Toward a health system reimbursement framework

Feb. 21, 2020 / By Vladimir Lazarevik, MD, MPH

There are many questions healthcare leaders across the Gulf are asking when exploring health system reimbursement options, including “What are the available innovative reimbursement models?”, “How to define successful reforms?” and “Will it work if it was working in other countries?” 

The answers to these questions are not straightforward. Clearly there is no single source of truth for successful reimbursement transformation. In an attempt to help health policy makers consider options in designing and defining a successful reimbursement reform journey, this article provides high level insights on how to utilize a five dimensional framework (four key and one cross cutting dimension). This reimbursement reform framework builds on the Institute for Healthcare Improvement Triple Aim framework, but it is focused on the reimbursement aspects of health system performance. 

The proposed approach is straightforward. Each of the proposed five dimensions of the framework open questions and guide policy makers to look for the available evidence and international experience in order to find the appropriate answers.  

Dimension 1: Cost control

Cost containment is one of the most critical questions in designing adequate healthcare reimbursement policy. Across the world, healthcare costs are rapidly increasing and exceeding the normal growth of the economy. This dimension of healthcare framework forces policy makers to answer critical questions such as: 

  • Will the newly proposed reimbursement model improve cost control and how?
  • Can it help in planning future expenditures?
  • How can it provide fairer resource allocations?

Addressing any of these questions will uncover different results depending on the reimbursement model selected. In a situation where policy makers consider pursuing prospective payment models such as DRGs (for inpatient services) or EAPGs (for ambulatory services), the primary responsibility for cost control is partially shifted from the payers towards the providers. This shift of risk is critical for the reimbursement reforms to achieve optimal cost control, as providers are left with the possibility of introducing innovative approaches in delivering required services at the most optimal cost.  

Dimension 2: Data management 

Another key dimension for any reimbursement reform is data management or answering questions such as:

  • What type of data are required?
  • Will the new reimbursement system improve data management and how? 
  • Can the newly acquired data be used for analysis and policy making?
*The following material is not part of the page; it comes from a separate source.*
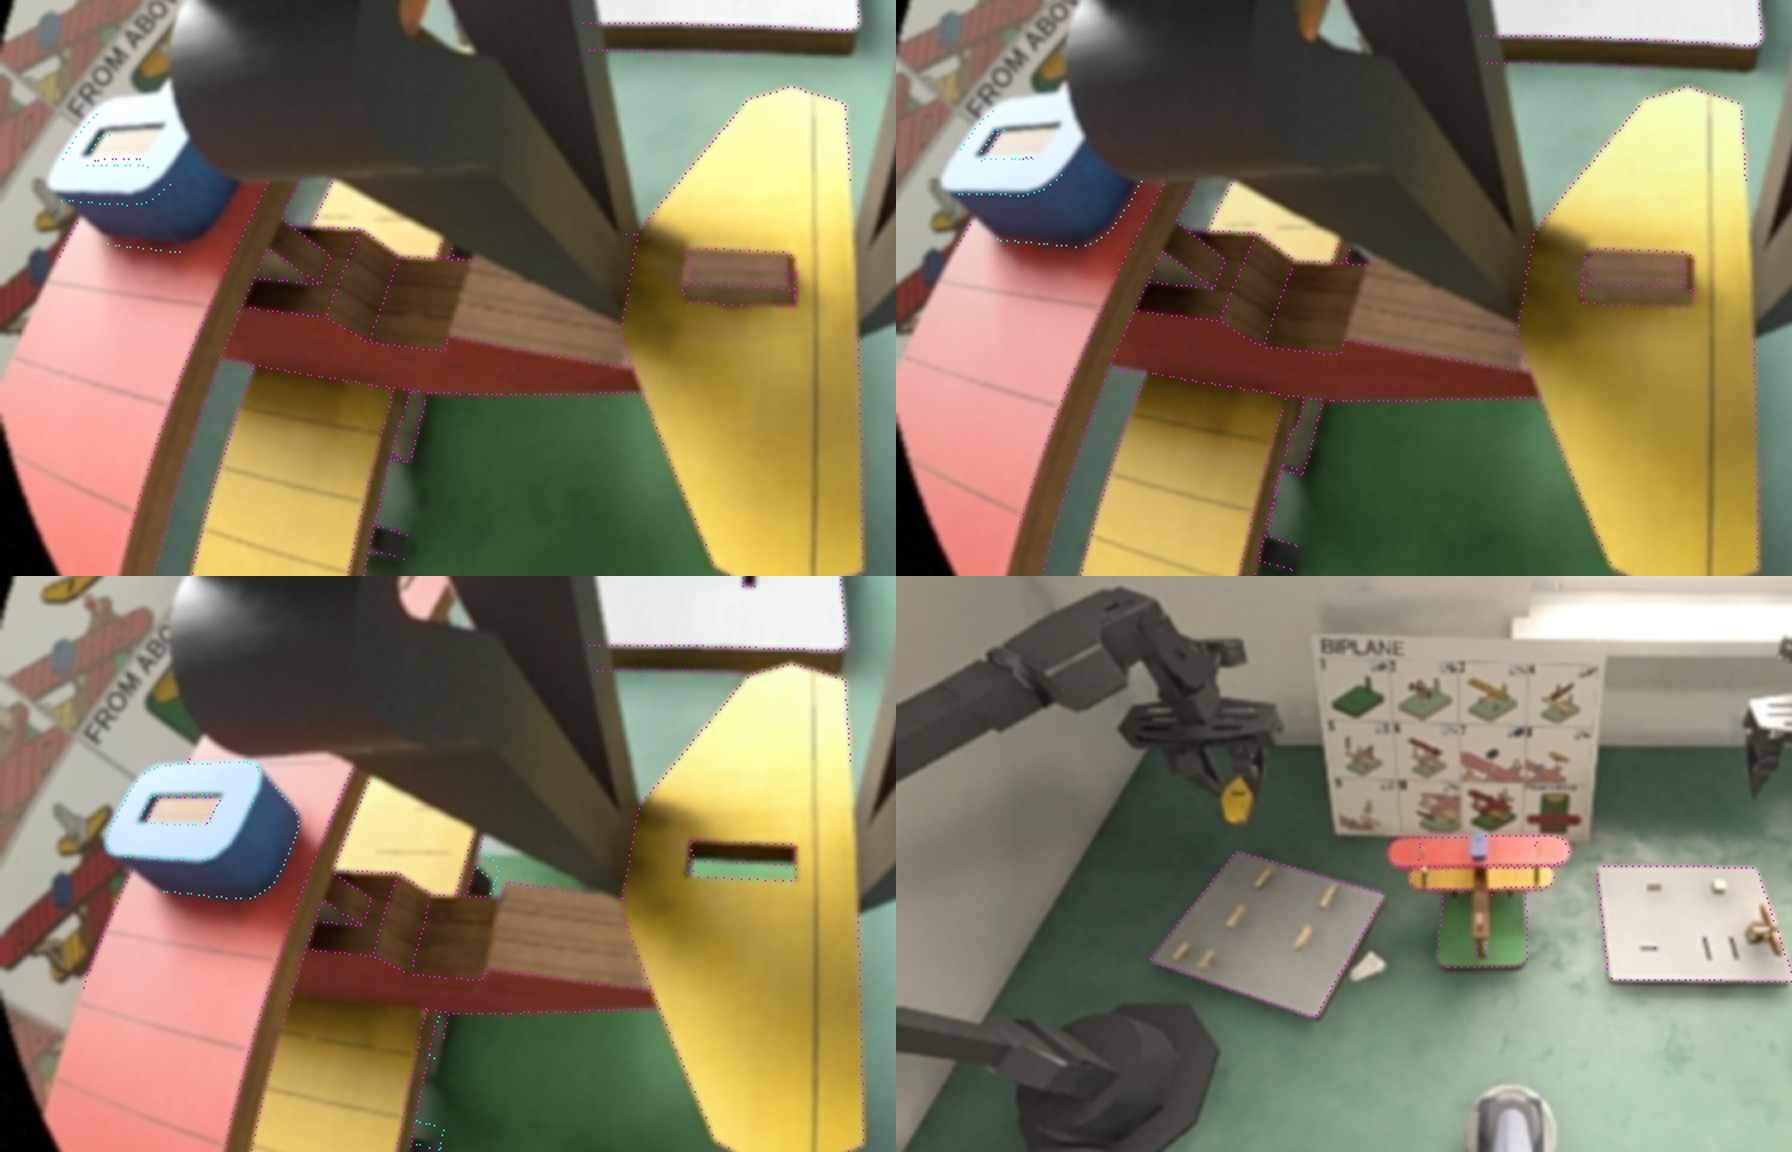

Improving data management is another critical dimension of any health system reimbursement reforms. Reimbursement reforms must help both payers and providers get out of the “black box” and be able to clearly understand and estimate the cost of purchasing/delivering different types of services. This dimension should help decision makers understand if and how the new reimbursement model will support the health system to improve data management. 

Dimension 3: Efficiency 

Improving efficiency in delivering healthcare services should not be looked independently from cost containment, as these two are closely linked. On many occasions health providers may be able to improve efficiency, but they may not be able to control the cost. The most important questions to be answered here are: 

  • What is the optimal amount of resources that should be used in delivering a specific service across different providers?
  • How does one decide the cost of efficient care delivery?

Shifting the financial risk is forcing providers to be much more practical in utilizing resources for delivering specific types of services. This contrasts with fee for services (FFS) arrangements where providers have no incentives to reduce any type of unnecessary care. If policymakers are looking to improve efficiency, they should consider exploring other reimbursement models besides FFS that would result in different types of incentives for providers (e.g., prospective patient classification systems such as DRG, EAPGs).

Dimension 4: Providers comparison 

The fourth dimension is the capacity of the newly designed reimbursement reform system to provide a comparison between providers delivering the same type of services. This dimension helps policy makers to understand what resources different providers use to deliver the same type of services. Key questions for this dimension are:

  • Are we comparing apples to apples when comparing different health providers?
  • How does one select the most successful providers?

Providers comparison is important and if the results are published publicly it may incentivize the providers to improve their performance and outcomes. 

Cross cutting dimension 5: Improve outcomes 

Finally, the fifth cross cutting dimension is related to the improved health outcomes for the beneficiary population. In other words, will the newly designed reimbursement system help policy makers understand if population health is improving and/or learn if it helps lead to better health outcomes? For example, CMS uses seven groupings of outcome measures to calculate hospitals quality (mortality, safety of care, readmissions, patient experience, effectiveness of care, timeless of care, efficient use of medical imaging). Clearly, outcome measurement may be provided only if such data is available. 

It is our hope that this framework will provide a small contribution in helping health policy makers deciding which way they should steer their health system reimbursement reforms. 

Vladimir Lazarevik is lead 3M health economist across Middle East.